最終的に評価するのは審査員だから、自分は良いと思っていても自信が持てなくなる瞬間があるんです。それでも自分の好きなもので評価されたいから、それは曲げずに残すようにしました。

──それが「自分印を育てる」ってことにきっと繋がっていくんですね
でも、あえて一人でやってみたからこそ、アドバイスをもらうことの大切さも実感できました。自分だけだとどうしても不安になるし、決勝ではもっといいデザインにしたくて、尊敬している先輩の依光さんや氏川さんにアドバイスをいただいたんです。途中でデザインを変えたのも、依光さんに「新しさって難しいです」って話をしたときに「無理に新しさとか去年と違うものを考えないで、自分印っぽいのをもっと考えてみたら?」って言ってもらえたのがきっかけでした。新しさを出せば評価されると思ってたけど、それだけじゃない。いろんな価値観を勉強させてもらって今回のデザインにつながりました。
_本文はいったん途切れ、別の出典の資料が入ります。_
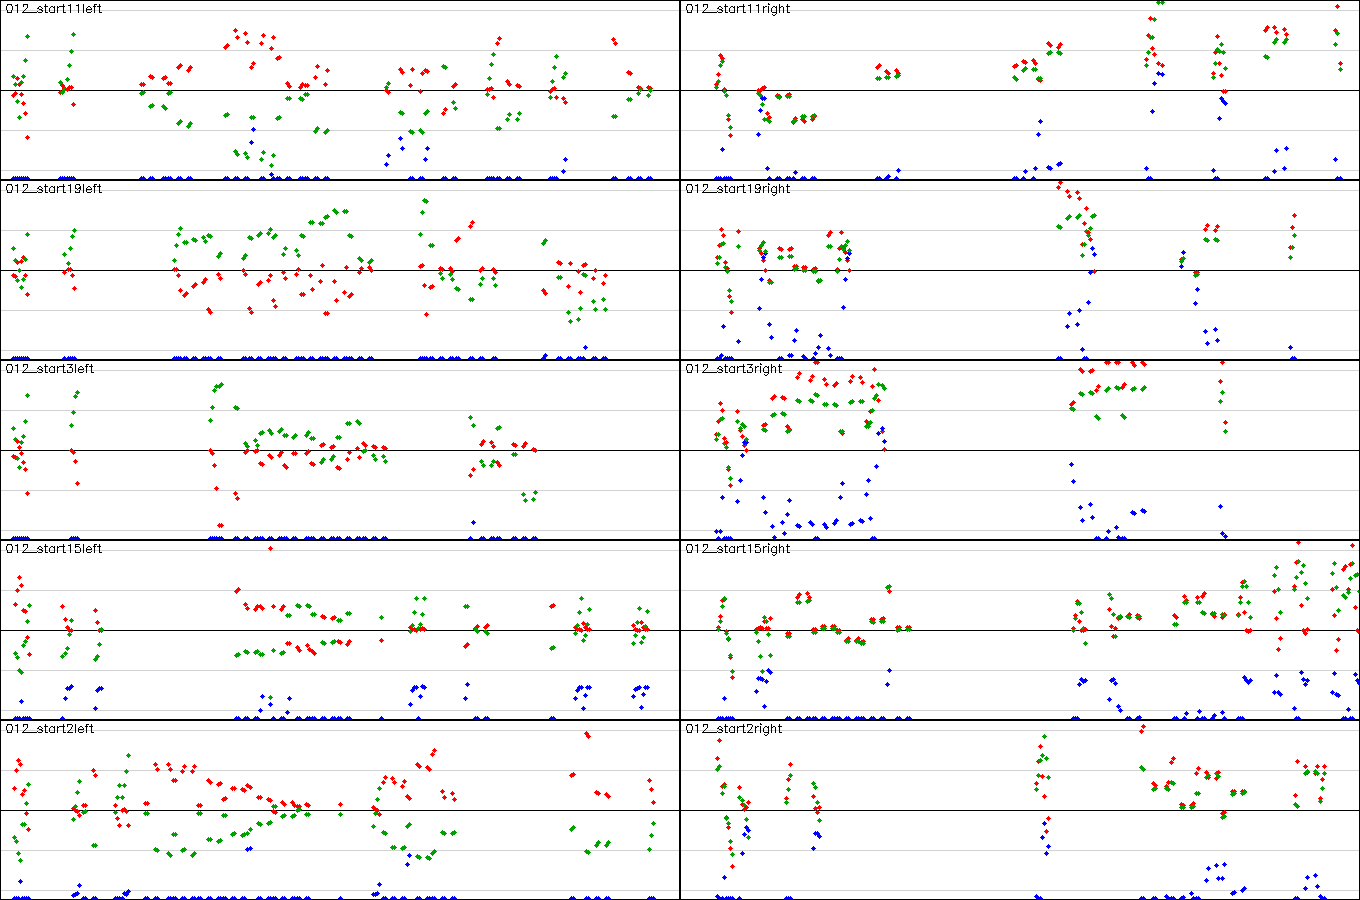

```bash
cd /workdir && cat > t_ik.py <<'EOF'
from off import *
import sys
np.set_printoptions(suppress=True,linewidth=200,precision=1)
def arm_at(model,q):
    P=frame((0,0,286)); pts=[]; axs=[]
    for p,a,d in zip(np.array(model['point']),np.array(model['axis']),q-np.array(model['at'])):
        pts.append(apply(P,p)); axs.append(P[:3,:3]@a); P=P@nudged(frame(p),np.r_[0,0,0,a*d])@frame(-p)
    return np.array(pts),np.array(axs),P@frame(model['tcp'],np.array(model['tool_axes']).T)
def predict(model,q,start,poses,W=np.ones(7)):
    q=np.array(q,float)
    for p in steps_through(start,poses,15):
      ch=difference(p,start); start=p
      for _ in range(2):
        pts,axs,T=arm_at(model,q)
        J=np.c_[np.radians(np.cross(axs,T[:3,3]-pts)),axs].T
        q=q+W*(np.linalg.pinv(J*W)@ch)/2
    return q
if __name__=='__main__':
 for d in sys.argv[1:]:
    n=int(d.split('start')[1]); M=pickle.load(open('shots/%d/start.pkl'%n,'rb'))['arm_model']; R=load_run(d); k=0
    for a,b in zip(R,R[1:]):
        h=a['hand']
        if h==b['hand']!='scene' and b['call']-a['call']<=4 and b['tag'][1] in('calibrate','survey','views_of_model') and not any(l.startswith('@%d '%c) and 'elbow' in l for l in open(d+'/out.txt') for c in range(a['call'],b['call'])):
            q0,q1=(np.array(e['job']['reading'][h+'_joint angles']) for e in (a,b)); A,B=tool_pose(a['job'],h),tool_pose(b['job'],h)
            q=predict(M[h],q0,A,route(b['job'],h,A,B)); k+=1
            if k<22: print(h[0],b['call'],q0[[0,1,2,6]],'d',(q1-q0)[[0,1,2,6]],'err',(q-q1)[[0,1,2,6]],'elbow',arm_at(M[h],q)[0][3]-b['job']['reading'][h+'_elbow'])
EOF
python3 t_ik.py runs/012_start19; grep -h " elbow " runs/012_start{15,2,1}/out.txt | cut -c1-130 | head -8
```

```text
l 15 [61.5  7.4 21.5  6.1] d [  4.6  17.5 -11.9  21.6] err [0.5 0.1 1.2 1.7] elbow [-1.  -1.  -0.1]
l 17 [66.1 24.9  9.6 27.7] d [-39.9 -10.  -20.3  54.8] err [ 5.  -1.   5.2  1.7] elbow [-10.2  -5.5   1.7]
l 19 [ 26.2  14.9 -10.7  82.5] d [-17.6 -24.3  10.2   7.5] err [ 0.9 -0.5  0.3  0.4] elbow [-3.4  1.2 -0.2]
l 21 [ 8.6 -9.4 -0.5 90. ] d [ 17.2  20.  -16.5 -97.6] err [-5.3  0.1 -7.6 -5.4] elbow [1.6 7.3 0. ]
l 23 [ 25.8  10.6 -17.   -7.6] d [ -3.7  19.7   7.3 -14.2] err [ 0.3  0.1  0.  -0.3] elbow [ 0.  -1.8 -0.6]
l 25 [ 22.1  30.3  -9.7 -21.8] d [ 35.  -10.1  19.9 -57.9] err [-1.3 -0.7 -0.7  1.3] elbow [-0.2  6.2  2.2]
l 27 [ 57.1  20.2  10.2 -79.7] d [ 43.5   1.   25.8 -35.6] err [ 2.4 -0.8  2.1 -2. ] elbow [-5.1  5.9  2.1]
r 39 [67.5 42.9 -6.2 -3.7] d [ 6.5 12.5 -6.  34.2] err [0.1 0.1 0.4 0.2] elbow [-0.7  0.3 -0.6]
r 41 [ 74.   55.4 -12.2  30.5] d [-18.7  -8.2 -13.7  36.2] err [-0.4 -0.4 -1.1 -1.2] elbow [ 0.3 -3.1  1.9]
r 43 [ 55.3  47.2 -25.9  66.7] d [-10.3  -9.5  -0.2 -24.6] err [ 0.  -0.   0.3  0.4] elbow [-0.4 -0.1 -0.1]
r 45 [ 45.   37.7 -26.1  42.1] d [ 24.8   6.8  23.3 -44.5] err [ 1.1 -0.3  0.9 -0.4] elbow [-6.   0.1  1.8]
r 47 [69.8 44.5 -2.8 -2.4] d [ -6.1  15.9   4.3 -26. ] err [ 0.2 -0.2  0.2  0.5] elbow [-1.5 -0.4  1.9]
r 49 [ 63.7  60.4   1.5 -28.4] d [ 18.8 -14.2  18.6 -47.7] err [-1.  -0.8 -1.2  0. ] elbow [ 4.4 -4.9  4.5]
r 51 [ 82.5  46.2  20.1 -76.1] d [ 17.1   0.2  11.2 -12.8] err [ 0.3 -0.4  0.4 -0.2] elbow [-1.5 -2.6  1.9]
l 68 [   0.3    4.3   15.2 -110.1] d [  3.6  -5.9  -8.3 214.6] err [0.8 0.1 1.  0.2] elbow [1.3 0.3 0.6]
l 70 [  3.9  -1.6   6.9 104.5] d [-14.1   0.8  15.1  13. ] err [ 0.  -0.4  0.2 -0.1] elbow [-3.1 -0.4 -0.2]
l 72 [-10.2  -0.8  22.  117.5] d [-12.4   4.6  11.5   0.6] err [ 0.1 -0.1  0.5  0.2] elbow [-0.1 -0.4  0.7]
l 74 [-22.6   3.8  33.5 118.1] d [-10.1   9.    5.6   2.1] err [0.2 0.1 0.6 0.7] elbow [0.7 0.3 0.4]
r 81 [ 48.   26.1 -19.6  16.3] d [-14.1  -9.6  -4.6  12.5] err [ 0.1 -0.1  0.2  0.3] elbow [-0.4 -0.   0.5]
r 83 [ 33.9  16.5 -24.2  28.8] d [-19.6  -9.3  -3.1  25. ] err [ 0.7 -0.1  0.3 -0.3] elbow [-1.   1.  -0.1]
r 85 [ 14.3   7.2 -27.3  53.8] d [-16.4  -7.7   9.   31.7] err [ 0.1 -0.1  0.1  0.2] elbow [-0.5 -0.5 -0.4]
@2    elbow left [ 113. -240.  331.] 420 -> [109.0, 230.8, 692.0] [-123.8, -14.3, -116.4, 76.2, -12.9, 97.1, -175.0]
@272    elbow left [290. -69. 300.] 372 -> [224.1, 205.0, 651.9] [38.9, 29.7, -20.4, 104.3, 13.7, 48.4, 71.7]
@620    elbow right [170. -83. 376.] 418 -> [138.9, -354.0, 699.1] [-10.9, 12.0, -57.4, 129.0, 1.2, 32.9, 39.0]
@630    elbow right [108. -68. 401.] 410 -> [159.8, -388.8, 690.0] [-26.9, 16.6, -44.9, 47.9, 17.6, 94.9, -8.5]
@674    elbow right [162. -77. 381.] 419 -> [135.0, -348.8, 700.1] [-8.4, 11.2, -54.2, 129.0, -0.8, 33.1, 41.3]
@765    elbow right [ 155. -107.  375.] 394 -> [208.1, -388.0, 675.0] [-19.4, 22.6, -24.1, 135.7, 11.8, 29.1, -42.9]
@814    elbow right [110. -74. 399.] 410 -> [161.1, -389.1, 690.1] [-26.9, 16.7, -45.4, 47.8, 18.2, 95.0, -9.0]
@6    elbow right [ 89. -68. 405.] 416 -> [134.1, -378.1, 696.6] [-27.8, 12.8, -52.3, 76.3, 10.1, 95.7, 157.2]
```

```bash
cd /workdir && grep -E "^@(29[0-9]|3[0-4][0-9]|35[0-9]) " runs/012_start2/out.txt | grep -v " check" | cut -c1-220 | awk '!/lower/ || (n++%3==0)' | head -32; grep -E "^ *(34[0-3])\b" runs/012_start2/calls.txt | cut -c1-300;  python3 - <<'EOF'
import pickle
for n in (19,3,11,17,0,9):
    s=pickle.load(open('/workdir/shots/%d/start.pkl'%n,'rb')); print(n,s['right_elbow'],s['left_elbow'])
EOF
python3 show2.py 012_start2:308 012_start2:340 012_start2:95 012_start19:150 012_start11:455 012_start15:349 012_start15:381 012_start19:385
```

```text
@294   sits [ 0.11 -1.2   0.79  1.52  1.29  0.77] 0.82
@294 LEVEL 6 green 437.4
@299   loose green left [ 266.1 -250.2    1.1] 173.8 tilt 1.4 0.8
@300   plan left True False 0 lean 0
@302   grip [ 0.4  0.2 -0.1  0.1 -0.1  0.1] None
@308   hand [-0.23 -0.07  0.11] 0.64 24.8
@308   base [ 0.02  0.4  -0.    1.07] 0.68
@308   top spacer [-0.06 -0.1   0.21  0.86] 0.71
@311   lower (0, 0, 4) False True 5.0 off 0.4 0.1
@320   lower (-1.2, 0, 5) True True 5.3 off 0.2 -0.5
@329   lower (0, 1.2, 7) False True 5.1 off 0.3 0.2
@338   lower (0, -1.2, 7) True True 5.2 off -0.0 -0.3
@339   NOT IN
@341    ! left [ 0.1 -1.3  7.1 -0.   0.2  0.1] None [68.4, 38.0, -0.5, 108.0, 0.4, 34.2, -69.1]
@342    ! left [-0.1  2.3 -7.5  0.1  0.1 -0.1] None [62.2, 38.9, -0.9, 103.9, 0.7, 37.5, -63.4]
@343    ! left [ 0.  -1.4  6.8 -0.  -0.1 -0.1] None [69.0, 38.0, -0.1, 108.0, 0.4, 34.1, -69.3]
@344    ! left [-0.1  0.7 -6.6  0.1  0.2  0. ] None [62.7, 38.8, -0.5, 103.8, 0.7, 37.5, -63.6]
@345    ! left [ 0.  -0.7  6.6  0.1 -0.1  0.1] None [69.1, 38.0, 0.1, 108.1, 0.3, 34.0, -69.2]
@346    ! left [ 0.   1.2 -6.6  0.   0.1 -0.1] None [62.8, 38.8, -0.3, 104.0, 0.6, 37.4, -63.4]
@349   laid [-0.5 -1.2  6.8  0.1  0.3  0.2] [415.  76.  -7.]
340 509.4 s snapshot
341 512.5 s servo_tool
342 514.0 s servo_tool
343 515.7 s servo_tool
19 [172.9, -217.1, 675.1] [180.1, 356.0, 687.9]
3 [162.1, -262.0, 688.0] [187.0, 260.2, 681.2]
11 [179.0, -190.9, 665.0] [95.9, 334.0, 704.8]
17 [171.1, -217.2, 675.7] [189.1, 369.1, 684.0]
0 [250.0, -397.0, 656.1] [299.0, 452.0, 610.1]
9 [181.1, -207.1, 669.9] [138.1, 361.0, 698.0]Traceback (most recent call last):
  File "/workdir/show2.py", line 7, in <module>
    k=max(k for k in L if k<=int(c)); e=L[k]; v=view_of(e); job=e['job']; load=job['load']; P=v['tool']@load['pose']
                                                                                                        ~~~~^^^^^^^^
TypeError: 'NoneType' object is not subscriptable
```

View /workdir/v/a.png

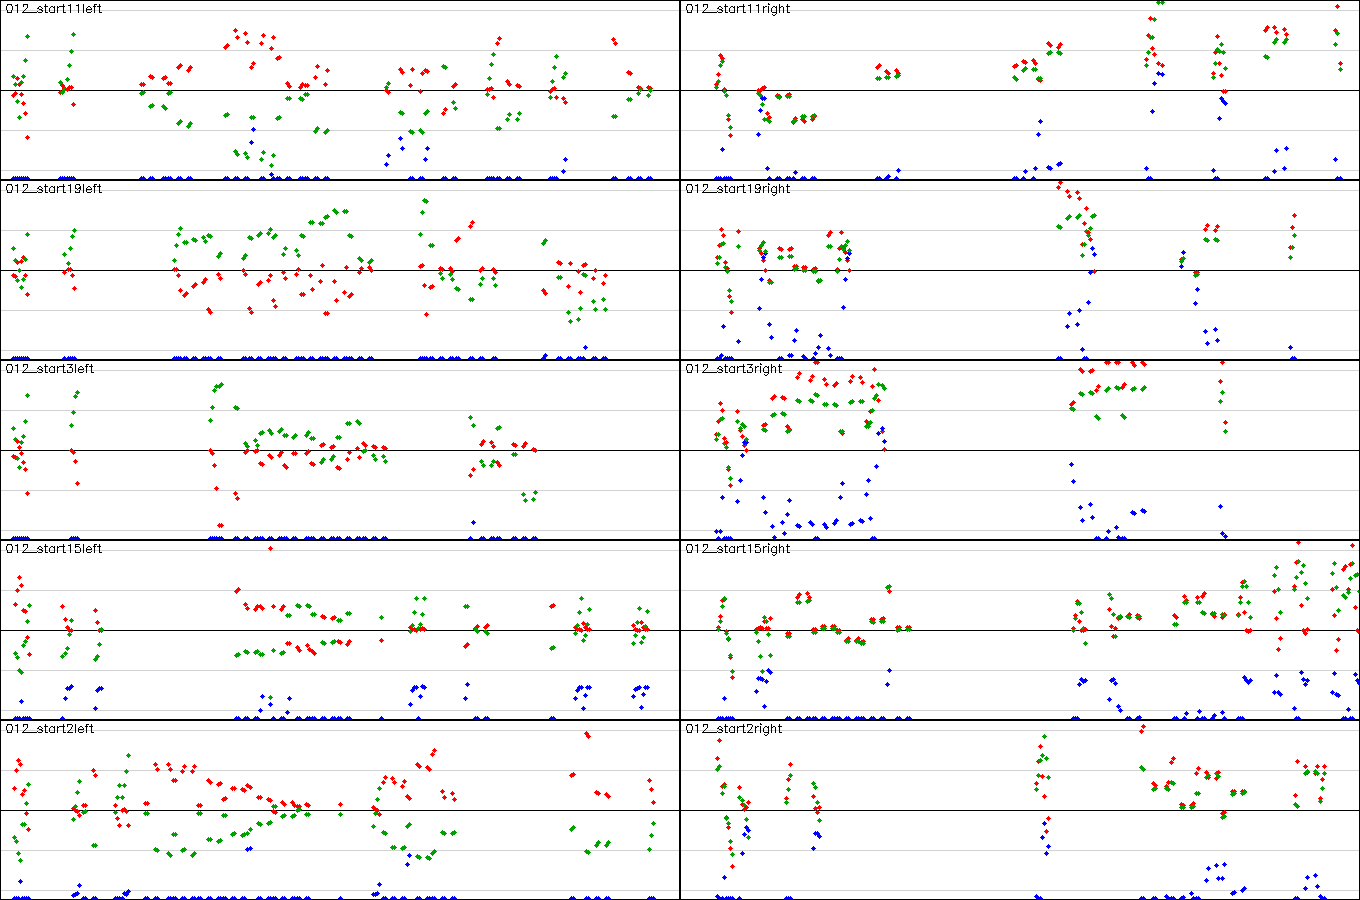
──改めて、維駒さんにとってコンテストとはなんですか?
楽しいから出てるっていうのもあるし、負けず嫌いだからこそ挑んでる部分もあります。でも勝ち負け以上に、自分の引き出しを増やしてくれる場だと思ってます。
とにかく練習する、試行錯誤するから上手くなる。いろんな作品を見るから目も育つ。モデルさんやスタッフとの関係も深まるし、他のサロンの方とのつながりも生まれる、その全部が詰まってます。
これからはもっと、カルチャーの勉強をしないといけないって課題も見つかりました。コンテストの後にJURKの沢井さんから「モードはもう十分わかってると思うから、今度はストリートとかHIPHOPとか、そっちのカルチャーも学んでみるといいよ」って言っていただいたんです。僕はまだまだ表面的だったから、作品に込めたカルチャーや意味を知ることでもっと深みが出せるはず。もっと伝わるものになると思うんです。

──最後に、今回の挑戦を一言で言うなら?
生きてる、ですね。
──それではどのタイミングで感じたことですか?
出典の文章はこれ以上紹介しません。